Mit der Position kann sich wie folgt auseinandergesetzt werden:
Die Aussage, dass eine Kirche, die das Motto der Caritaskampagne „Da kann ja jeder kommen“ aktiv vertritt, ihre Strukturen und ihr Handeln verändern muss, ist grundsätzlich überzeugend.
Bereits Material 2 macht deutlich, dass die Caritas allen Menschen unabhängig von Herkunft, Alter, Krankheit oder sozialem Status helfen möchte. Niemand soll aufgrund persönlicher Merkmale ausgeschlossen werden. Dieses Verständnis entspricht dem christlichen Menschenbild, nach dem jeder Mensch die gleiche, von Gott verliehene Würde besitzt.
Auch Material 1 unterstützt diese Position. Wolfgang Beck beschreibt eine Kirche, die sich nicht von der Gesellschaft abgrenzt, sondern als Teil der Gesellschaft versteht. Sie soll den Dialog mit Menschen suchen, gesellschaftliche Verantwortung übernehmen und sich gemeinsam mit anderen Institutionen für bessere Lebensbedingungen einsetzen. Eine Kirche, die Menschen erreichen möchte, muss deshalb offen auf unterschiedliche Lebenswirklichkeiten eingehen und sich gesellschaftlichen Veränderungen stellen.
Daraus ergeben sich konkrete Veränderungen für die Kirche. Sie muss ihre Angebote möglichst barrierefrei gestalten, damit Menschen unabhängig von Alter oder Behinderung teilnehmen können. Ebenso sollte sie Menschen verschiedener sozialer, kultureller oder religiöser Hintergründe respektvoll begegnen und ihnen offen begegnen.
Darüber hinaus muss sich die Kirche verstärkt für soziale Gerechtigkeit einsetzen. Dazu gehören beispielsweise die Unterstützung von Bedürftigen, die Begleitung Geflüchteter, der Einsatz gegen Armut sowie Hilfsangebote für einsame oder ausgegrenzte Menschen. Dadurch wird die Botschaft Jesu von der Nächstenliebe praktisch umgesetzt.

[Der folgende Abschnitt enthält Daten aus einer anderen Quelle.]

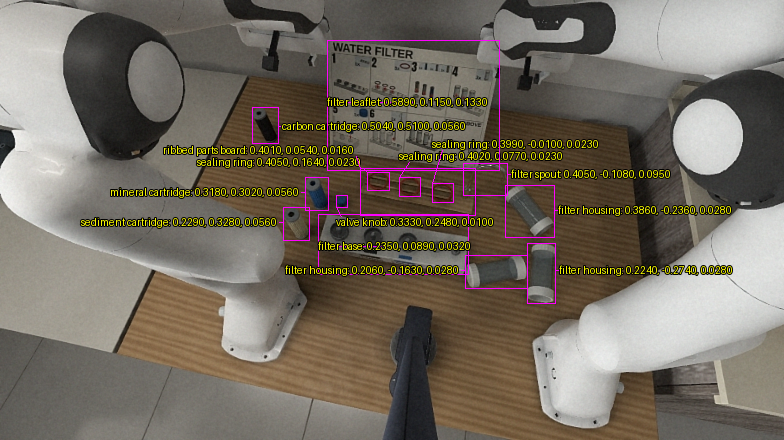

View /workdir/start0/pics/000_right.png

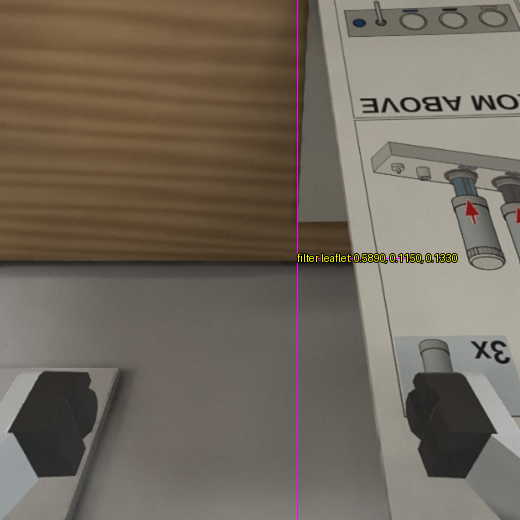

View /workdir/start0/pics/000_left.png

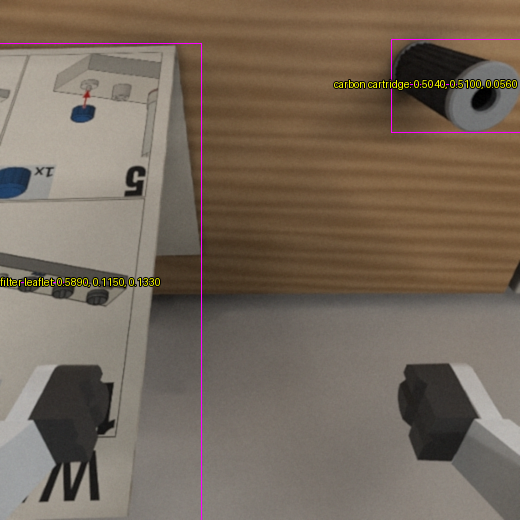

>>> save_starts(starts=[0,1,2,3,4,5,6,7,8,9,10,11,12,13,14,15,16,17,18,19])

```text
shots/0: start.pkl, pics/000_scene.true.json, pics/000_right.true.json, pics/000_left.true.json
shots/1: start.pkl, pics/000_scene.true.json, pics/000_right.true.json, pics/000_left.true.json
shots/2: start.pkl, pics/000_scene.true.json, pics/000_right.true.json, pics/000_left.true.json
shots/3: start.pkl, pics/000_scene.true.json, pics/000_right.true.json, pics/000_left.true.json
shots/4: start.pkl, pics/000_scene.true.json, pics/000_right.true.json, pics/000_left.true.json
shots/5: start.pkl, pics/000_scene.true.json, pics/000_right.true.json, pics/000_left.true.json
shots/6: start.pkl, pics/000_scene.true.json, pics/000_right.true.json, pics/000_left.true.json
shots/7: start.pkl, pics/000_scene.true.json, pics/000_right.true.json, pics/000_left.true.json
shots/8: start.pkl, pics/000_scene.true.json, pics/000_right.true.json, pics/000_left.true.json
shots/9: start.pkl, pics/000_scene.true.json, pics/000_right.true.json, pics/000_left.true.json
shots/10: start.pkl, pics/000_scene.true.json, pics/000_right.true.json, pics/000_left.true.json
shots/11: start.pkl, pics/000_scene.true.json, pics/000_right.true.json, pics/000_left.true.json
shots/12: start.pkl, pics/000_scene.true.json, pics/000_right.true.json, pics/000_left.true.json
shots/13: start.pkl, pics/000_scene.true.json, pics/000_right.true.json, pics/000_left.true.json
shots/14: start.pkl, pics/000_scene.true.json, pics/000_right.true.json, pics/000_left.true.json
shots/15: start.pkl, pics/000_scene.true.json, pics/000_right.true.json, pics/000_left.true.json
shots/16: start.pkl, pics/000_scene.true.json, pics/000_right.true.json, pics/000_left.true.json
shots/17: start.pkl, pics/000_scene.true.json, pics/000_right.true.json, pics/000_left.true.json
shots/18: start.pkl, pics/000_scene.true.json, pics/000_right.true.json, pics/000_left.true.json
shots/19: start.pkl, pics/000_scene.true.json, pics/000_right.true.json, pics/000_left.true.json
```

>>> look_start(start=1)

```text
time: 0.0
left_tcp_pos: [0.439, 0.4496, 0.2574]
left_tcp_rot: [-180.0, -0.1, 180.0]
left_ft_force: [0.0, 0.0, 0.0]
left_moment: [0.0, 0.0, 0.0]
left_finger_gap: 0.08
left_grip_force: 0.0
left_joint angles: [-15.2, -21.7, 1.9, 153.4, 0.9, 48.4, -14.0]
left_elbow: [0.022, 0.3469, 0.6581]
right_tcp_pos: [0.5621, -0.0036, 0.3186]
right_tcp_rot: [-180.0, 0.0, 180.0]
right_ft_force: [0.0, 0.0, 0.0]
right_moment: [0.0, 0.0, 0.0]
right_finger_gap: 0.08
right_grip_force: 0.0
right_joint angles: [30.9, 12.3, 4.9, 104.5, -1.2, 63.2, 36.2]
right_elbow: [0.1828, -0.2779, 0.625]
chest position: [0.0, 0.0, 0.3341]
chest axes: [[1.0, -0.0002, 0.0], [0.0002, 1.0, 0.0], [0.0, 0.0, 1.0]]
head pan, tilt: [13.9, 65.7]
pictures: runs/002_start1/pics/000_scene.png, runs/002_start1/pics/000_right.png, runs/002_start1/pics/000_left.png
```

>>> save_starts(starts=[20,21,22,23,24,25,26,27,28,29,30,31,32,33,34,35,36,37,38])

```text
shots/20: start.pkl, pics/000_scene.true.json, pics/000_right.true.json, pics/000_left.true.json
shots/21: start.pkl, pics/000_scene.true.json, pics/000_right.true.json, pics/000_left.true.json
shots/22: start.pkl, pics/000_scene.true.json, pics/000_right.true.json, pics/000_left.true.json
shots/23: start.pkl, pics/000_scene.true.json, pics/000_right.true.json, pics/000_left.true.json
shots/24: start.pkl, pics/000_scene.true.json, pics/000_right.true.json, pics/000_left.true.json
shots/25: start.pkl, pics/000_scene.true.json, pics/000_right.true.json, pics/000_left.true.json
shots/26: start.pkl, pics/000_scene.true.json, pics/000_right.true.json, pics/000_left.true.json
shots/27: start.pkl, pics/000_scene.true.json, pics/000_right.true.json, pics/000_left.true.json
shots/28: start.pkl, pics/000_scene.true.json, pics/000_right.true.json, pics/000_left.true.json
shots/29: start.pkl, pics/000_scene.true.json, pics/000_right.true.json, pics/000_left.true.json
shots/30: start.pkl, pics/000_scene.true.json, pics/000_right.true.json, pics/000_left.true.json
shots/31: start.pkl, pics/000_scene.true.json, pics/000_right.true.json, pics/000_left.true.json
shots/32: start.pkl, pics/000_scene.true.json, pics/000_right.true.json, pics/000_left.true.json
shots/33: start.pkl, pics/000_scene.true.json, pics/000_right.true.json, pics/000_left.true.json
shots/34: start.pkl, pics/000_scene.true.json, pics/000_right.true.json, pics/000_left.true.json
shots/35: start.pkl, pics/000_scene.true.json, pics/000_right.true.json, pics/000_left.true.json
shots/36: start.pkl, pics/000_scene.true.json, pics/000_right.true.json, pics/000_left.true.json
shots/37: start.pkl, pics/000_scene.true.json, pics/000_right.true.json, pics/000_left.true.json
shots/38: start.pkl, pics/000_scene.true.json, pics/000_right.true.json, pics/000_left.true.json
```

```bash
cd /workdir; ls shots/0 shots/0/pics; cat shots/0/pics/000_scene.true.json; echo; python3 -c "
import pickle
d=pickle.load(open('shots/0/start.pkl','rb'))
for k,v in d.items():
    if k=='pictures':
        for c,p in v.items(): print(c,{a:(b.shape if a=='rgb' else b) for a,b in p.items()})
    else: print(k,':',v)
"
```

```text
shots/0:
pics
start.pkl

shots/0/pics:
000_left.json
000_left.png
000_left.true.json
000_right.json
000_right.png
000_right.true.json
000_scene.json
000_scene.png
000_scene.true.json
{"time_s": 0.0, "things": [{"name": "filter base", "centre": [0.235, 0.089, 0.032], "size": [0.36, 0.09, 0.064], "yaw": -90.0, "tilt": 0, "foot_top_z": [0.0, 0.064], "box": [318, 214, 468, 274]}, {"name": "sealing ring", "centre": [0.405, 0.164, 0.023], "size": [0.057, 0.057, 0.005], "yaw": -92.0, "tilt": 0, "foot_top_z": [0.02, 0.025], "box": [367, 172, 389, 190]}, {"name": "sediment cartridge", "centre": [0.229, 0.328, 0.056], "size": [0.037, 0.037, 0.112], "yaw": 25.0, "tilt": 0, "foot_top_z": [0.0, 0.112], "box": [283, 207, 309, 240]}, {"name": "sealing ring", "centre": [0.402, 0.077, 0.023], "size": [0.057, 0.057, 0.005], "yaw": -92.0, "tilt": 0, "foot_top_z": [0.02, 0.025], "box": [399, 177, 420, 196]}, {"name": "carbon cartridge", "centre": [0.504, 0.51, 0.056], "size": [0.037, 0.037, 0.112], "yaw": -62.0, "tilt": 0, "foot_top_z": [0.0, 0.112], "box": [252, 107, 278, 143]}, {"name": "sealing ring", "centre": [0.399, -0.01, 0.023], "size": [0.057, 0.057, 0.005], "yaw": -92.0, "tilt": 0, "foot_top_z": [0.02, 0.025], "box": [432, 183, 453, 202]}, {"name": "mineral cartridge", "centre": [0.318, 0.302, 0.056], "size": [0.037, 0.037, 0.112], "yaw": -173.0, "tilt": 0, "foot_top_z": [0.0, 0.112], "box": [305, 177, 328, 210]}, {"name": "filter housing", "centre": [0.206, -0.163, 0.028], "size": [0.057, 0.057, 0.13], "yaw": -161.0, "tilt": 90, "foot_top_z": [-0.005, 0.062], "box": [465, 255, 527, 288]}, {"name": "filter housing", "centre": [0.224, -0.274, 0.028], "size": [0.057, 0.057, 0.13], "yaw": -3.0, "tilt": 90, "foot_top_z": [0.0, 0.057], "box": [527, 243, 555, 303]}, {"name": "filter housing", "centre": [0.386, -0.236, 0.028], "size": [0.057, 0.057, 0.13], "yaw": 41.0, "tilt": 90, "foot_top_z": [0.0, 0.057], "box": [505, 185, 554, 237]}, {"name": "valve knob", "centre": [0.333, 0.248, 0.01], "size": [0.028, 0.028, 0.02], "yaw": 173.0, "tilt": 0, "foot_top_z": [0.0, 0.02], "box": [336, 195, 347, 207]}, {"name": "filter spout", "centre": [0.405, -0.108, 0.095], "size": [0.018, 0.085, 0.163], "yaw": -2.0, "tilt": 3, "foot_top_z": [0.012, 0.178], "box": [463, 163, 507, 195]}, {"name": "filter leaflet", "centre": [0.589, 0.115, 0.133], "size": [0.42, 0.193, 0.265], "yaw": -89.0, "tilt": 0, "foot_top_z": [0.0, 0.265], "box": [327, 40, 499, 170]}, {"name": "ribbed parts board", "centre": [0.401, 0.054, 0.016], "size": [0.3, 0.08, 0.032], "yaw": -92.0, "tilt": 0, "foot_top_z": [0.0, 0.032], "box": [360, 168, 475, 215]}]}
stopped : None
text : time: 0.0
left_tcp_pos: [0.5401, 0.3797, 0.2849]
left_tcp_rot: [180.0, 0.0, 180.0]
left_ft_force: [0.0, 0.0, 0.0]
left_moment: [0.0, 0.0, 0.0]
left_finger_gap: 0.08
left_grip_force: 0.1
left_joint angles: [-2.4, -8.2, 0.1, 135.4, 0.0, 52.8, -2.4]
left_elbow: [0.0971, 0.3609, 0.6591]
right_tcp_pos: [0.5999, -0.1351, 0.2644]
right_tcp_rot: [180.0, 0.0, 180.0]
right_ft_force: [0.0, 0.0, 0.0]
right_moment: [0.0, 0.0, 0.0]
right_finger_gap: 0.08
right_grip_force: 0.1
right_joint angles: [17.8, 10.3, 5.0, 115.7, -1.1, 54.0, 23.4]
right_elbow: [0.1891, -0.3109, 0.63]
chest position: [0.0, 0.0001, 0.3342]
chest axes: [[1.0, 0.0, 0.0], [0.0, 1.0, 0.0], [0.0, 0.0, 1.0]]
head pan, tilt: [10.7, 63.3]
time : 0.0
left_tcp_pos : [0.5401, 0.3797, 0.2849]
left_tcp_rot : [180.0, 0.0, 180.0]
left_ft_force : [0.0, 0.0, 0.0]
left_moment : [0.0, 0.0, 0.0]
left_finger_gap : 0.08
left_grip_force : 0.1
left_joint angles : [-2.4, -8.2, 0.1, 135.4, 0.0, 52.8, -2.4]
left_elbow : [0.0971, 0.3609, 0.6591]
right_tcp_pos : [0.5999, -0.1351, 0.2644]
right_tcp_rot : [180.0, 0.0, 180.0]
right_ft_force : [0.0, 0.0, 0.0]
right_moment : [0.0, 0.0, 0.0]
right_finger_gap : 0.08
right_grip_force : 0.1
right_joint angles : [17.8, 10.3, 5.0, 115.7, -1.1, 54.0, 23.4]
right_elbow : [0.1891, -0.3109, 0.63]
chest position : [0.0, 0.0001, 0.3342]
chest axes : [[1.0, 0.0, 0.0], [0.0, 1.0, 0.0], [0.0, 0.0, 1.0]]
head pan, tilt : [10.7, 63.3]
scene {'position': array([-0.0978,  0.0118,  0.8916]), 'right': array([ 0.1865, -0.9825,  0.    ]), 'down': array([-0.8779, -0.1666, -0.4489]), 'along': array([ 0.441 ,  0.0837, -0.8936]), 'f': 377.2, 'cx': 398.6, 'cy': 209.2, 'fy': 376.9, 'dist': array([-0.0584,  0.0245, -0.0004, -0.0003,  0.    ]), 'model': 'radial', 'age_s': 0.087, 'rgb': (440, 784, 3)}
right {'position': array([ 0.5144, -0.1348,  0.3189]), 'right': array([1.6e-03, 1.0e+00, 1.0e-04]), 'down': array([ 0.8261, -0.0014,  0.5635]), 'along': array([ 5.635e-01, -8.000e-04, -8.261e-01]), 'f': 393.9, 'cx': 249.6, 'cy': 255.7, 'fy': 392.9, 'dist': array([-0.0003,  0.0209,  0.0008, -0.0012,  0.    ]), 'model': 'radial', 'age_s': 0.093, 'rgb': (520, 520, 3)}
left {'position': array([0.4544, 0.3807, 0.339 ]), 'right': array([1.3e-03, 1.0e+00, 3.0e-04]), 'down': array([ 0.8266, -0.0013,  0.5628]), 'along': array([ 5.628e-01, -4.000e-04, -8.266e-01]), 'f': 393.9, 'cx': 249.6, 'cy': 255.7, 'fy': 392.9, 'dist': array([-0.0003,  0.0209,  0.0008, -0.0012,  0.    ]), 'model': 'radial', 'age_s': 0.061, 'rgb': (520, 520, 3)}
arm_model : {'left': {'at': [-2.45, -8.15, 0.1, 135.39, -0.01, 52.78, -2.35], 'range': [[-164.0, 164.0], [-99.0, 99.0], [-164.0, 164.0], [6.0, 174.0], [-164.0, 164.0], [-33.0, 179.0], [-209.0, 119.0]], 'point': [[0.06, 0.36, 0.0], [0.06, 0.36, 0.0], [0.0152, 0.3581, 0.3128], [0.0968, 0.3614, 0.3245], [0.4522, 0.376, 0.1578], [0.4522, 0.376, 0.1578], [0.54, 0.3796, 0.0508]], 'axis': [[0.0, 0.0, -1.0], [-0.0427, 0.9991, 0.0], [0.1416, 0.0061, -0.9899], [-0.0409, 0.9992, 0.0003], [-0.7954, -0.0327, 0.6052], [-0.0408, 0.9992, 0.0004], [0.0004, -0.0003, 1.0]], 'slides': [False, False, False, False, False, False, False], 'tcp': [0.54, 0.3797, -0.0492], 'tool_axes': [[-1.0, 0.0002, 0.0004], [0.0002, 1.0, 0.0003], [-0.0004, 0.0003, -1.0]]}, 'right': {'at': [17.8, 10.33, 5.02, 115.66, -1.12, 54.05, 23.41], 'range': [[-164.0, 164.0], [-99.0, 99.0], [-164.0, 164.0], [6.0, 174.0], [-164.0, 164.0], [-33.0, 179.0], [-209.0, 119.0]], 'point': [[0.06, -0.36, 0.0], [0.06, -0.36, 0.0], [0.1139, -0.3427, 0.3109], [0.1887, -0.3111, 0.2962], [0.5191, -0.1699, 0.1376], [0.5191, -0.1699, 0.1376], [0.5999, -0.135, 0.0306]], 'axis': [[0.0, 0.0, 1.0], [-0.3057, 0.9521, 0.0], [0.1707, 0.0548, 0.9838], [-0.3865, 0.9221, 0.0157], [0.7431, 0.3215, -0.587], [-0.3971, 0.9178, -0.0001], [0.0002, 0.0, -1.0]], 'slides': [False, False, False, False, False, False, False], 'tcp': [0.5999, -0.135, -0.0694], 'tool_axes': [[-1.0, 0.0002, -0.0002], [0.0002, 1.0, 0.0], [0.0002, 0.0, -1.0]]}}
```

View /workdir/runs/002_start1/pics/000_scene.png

Allerdings darf Offenheit nicht bedeuten, dass die Kirche ihre eigene Identität aufgibt. Auch Wolfgang Beck weist darauf hin, dass eine zu starke Anpassung an gesellschaftliche Entwicklungen die Gefahr birgt, dass die Kirche ihre Orientierung verliert. Deshalb muss sie ihre christlichen Grundüberzeugungen bewahren und gleichzeitig offen für den Dialog bleiben.
Eine Veränderung der Strukturen bedeutet daher nicht, den Glauben aufzugeben, sondern Wege zu finden, die christliche Botschaft unter heutigen gesellschaftlichen Bedingungen glaubwürdig zu leben. Offenheit und Identität schließen sich nicht aus, sondern ergänzen sich.
Insgesamt ist der Aussage zuzustimmen. Eine Kirche, die glaubwürdig sagen möchte „Da kann ja jeder kommen“, muss ihre Strukturen und ihr Handeln immer wieder überprüfen und an den Bedürfnissen der Menschen ausrichten. Gleichzeitig muss sie ihre christliche Identität bewahren und ihre Entscheidungen am Evangelium orientieren. Nur so kann sie ihrem Auftrag gerecht werden, allen Menschen Gottes Liebe und Nächstenliebe erfahrbar zu machen.